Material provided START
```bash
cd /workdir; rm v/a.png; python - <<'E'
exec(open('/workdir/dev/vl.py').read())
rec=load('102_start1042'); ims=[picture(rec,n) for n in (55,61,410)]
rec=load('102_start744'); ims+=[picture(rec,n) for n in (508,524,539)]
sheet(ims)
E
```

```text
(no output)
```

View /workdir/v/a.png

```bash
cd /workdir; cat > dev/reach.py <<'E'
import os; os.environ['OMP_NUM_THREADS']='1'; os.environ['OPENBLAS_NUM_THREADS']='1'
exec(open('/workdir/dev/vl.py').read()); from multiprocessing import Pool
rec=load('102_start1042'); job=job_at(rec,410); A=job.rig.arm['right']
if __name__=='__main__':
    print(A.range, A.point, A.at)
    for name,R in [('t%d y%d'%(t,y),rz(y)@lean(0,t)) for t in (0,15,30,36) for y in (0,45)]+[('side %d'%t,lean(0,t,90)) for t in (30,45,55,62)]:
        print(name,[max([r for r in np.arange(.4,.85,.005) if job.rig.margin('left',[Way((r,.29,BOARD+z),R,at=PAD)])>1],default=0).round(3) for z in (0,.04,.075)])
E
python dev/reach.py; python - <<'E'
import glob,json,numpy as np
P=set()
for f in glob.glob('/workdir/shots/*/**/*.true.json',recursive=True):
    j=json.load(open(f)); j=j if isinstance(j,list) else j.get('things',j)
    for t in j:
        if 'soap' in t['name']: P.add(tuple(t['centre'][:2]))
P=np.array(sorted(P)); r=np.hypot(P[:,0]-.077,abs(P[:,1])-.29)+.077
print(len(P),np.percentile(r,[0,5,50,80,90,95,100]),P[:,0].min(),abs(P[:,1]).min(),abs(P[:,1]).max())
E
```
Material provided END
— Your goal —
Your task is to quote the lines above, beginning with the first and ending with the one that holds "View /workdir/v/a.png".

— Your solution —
```bash
cd /workdir; rm v/a.png; python - <<'E'
exec(open('/workdir/dev/vl.py').read())
rec=load('102_start1042'); ims=[picture(rec,n) for n in (55,61,410)]
rec=load('102_start744'); ims+=[picture(rec,n) for n in (508,524,539)]
sheet(ims)
E
```

```text
(no output)
```

View /workdir/v/a.png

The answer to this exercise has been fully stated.